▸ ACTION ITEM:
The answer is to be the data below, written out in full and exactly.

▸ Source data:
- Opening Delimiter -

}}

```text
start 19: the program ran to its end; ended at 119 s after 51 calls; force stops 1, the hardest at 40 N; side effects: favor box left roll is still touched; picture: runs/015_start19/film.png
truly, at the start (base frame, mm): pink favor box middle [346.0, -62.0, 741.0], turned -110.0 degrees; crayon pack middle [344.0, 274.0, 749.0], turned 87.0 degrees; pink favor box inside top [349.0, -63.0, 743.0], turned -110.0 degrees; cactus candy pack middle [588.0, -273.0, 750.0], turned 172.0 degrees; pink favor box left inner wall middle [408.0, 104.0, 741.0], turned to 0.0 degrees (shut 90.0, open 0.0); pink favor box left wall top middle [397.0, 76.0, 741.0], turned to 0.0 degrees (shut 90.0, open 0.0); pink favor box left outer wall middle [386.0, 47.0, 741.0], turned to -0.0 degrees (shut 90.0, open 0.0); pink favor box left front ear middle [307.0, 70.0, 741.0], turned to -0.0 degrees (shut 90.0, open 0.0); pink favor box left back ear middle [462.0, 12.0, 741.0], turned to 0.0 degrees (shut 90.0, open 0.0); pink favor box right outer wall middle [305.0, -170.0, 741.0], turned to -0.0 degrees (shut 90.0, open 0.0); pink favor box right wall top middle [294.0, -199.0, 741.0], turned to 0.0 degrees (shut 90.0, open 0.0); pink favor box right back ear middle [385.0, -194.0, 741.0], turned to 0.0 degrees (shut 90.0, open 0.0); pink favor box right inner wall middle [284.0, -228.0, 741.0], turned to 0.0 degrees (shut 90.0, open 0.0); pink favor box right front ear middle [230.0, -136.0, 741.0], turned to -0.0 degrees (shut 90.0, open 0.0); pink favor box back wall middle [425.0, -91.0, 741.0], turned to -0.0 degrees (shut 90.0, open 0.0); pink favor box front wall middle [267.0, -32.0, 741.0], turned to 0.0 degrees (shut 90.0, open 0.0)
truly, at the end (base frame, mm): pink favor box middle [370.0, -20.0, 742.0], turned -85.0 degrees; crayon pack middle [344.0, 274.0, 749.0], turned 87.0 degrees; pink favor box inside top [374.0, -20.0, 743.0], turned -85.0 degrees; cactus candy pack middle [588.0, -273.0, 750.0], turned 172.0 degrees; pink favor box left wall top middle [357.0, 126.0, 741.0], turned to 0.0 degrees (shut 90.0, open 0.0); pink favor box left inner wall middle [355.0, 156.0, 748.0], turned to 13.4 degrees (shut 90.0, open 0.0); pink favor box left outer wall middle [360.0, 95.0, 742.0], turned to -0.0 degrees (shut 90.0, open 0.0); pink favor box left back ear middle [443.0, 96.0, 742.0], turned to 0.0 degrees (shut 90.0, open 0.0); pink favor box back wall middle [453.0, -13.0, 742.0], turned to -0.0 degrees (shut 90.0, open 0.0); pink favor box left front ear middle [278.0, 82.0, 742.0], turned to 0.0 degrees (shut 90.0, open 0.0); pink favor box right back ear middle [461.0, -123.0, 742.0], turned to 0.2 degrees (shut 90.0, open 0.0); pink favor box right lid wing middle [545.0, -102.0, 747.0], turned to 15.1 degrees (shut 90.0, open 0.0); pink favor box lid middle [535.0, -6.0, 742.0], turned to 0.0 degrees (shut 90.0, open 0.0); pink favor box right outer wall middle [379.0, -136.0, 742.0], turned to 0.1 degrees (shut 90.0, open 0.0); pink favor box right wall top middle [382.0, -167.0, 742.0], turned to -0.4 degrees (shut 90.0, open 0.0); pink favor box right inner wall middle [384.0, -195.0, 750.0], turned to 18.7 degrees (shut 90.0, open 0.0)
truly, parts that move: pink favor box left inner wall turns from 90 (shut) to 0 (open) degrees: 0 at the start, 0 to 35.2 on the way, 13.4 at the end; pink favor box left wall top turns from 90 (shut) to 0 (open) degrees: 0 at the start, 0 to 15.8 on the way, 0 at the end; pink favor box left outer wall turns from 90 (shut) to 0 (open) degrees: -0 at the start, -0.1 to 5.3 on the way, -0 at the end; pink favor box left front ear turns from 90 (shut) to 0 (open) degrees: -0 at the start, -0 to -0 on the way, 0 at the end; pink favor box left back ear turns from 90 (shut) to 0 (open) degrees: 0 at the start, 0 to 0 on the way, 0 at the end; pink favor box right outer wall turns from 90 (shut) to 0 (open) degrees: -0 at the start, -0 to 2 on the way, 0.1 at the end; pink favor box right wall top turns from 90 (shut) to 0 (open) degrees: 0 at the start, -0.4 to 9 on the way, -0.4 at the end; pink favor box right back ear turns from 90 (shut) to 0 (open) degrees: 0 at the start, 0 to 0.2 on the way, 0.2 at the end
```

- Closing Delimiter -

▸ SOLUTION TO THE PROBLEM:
}}

```text
start 19: the program ran to its end; ended at 119 s after 51 calls; force stops 1, the hardest at 40 N; side effects: favor box left roll is still touched; picture: runs/015_start19/film.png
truly, at the start (base frame, mm): pink favor box middle [346.0, -62.0, 741.0], turned -110.0 degrees; crayon pack middle [344.0, 274.0, 749.0], turned 87.0 degrees; pink favor box inside top [349.0, -63.0, 743.0], turned -110.0 degrees; cactus candy pack middle [588.0, -273.0, 750.0], turned 172.0 degrees; pink favor box left inner wall middle [408.0, 104.0, 741.0], turned to 0.0 degrees (shut 90.0, open 0.0); pink favor box left wall top middle [397.0, 76.0, 741.0], turned to 0.0 degrees (shut 90.0, open 0.0); pink favor box left outer wall middle [386.0, 47.0, 741.0], turned to -0.0 degrees (shut 90.0, open 0.0); pink favor box left front ear middle [307.0, 70.0, 741.0], turned to -0.0 degrees (shut 90.0, open 0.0); pink favor box left back ear middle [462.0, 12.0, 741.0], turned to 0.0 degrees (shut 90.0, open 0.0); pink favor box right outer wall middle [305.0, -170.0, 741.0], turned to -0.0 degrees (shut 90.0, open 0.0); pink favor box right wall top middle [294.0, -199.0, 741.0], turned to 0.0 degrees (shut 90.0, open 0.0); pink favor box right back ear middle [385.0, -194.0, 741.0], turned to 0.0 degrees (shut 90.0, open 0.0); pink favor box right inner wall middle [284.0, -228.0, 741.0], turned to 0.0 degrees (shut 90.0, open 0.0); pink favor box right front ear middle [230.0, -136.0, 741.0], turned to -0.0 degrees (shut 90.0, open 0.0); pink favor box back wall middle [425.0, -91.0, 741.0], turned to -0.0 degrees (shut 90.0, open 0.0); pink favor box front wall middle [267.0, -32.0, 741.0], turned to 0.0 degrees (shut 90.0, open 0.0)
truly, at the end (base frame, mm): pink favor box middle [370.0, -20.0, 742.0], turned -85.0 degrees; crayon pack middle [344.0, 274.0, 749.0], turned 87.0 degrees; pink favor box inside top [374.0, -20.0, 743.0], turned -85.0 degrees; cactus candy pack middle [588.0, -273.0, 750.0], turned 172.0 degrees; pink favor box left wall top middle [357.0, 126.0, 741.0], turned to 0.0 degrees (shut 90.0, open 0.0); pink favor box left inner wall middle [355.0, 156.0, 748.0], turned to 13.4 degrees (shut 90.0, open 0.0); pink favor box left outer wall middle [360.0, 95.0, 742.0], turned to -0.0 degrees (shut 90.0, open 0.0); pink favor box left back ear middle [443.0, 96.0, 742.0], turned to 0.0 degrees (shut 90.0, open 0.0); pink favor box back wall middle [453.0, -13.0, 742.0], turned to -0.0 degrees (shut 90.0, open 0.0); pink favor box left front ear middle [278.0, 82.0, 742.0], turned to 0.0 degrees (shut 90.0, open 0.0); pink favor box right back ear middle [461.0, -123.0, 742.0], turned to 0.2 degrees (shut 90.0, open 0.0); pink favor box right lid wing middle [545.0, -102.0, 747.0], turned to 15.1 degrees (shut 90.0, open 0.0); pink favor box lid middle [535.0, -6.0, 742.0], turned to 0.0 degrees (shut 90.0, open 0.0); pink favor box right outer wall middle [379.0, -136.0, 742.0], turned to 0.1 degrees (shut 90.0, open 0.0); pink favor box right wall top middle [382.0, -167.0, 742.0], turned to -0.4 degrees (shut 90.0, open 0.0); pink favor box right inner wall middle [384.0, -195.0, 750.0], turned to 18.7 degrees (shut 90.0, open 0.0)
truly, parts that move: pink favor box left inner wall turns from 90 (shut) to 0 (open) degrees: 0 at the start, 0 to 35.2 on the way, 13.4 at the end; pink favor box left wall top turns from 90 (shut) to 0 (open) degrees: 0 at the start, 0 to 15.8 on the way, 0 at the end; pink favor box left outer wall turns from 90 (shut) to 0 (open) degrees: -0 at the start, -0.1 to 5.3 on the way, -0 at the end; pink favor box left front ear turns from 90 (shut) to 0 (open) degrees: -0 at the start, -0 to -0 on the way, 0 at the end; pink favor box left back ear turns from 90 (shut) to 0 (open) degrees: 0 at the start, 0 to 0 on the way, 0 at the end; pink favor box right outer wall turns from 90 (shut) to 0 (open) degrees: -0 at the start, -0 to 2 on the way, 0.1 at the end; pink favor box right wall top turns from 90 (shut) to 0 (open) degrees: 0 at the start, -0.4 to 9 on the way, -0.4 at the end; pink favor box right back ear turns from 90 (shut) to 0 (open) degrees: 0 at the start, 0 to 0.2 on the way, 0.2 at the end
```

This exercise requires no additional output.